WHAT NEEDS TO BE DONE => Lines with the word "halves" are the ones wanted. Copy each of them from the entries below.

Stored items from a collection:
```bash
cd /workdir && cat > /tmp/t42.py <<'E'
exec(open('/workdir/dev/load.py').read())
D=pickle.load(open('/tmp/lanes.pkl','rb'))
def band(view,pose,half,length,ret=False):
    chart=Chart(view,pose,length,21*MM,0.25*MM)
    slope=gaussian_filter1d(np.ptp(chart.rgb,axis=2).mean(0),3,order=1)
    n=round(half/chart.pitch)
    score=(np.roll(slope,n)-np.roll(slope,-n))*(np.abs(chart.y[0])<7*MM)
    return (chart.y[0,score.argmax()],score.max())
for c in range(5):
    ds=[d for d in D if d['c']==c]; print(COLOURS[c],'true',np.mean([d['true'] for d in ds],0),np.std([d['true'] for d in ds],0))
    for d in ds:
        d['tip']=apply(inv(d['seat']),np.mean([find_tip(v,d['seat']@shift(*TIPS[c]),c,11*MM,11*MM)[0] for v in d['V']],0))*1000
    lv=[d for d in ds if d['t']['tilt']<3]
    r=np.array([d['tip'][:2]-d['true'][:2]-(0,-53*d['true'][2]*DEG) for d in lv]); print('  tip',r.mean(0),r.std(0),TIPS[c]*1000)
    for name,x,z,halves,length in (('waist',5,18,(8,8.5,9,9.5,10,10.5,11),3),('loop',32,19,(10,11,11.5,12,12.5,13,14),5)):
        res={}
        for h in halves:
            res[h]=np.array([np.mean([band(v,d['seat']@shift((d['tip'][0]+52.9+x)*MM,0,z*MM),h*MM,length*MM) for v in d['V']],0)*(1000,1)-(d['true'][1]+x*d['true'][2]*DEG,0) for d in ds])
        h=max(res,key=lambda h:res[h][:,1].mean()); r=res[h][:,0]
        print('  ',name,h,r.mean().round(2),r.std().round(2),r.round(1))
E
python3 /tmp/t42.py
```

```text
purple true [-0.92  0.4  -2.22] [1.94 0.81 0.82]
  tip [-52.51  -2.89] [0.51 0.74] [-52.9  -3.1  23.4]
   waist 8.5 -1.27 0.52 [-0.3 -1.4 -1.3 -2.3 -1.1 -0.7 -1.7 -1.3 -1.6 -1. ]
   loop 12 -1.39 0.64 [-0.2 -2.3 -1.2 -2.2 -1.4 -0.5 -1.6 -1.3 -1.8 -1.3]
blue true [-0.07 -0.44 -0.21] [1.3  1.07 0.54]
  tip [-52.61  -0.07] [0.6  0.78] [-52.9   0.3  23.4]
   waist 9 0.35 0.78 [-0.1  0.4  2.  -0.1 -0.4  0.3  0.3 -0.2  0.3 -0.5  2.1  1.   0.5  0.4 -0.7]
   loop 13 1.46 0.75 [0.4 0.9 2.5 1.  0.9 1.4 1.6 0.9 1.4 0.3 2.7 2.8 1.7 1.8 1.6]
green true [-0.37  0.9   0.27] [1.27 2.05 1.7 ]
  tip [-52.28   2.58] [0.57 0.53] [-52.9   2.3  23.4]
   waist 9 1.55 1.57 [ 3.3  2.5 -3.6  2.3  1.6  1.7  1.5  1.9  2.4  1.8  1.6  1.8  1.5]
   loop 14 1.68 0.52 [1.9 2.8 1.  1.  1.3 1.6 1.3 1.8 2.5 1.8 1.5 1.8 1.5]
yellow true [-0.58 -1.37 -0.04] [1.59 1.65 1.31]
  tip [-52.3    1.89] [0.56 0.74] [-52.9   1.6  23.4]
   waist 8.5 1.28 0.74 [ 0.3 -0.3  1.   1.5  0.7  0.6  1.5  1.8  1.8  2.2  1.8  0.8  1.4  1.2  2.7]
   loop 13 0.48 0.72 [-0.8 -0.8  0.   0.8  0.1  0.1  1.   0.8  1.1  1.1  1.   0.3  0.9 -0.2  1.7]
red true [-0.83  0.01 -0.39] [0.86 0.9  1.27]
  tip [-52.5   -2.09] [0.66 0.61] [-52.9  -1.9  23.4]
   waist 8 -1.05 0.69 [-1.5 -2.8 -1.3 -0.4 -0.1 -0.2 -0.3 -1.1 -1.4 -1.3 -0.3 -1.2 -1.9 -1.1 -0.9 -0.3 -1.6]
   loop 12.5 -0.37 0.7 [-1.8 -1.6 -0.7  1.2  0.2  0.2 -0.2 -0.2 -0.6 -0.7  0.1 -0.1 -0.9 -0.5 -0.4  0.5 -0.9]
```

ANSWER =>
    for name,x,z,halves,length in (('waist',5,18,(8,8.5,9,9.5,10,10.5,11),3),('loop',32,19,(10,11,11.5,12,12.5,13,14),5)):
        for h in halves:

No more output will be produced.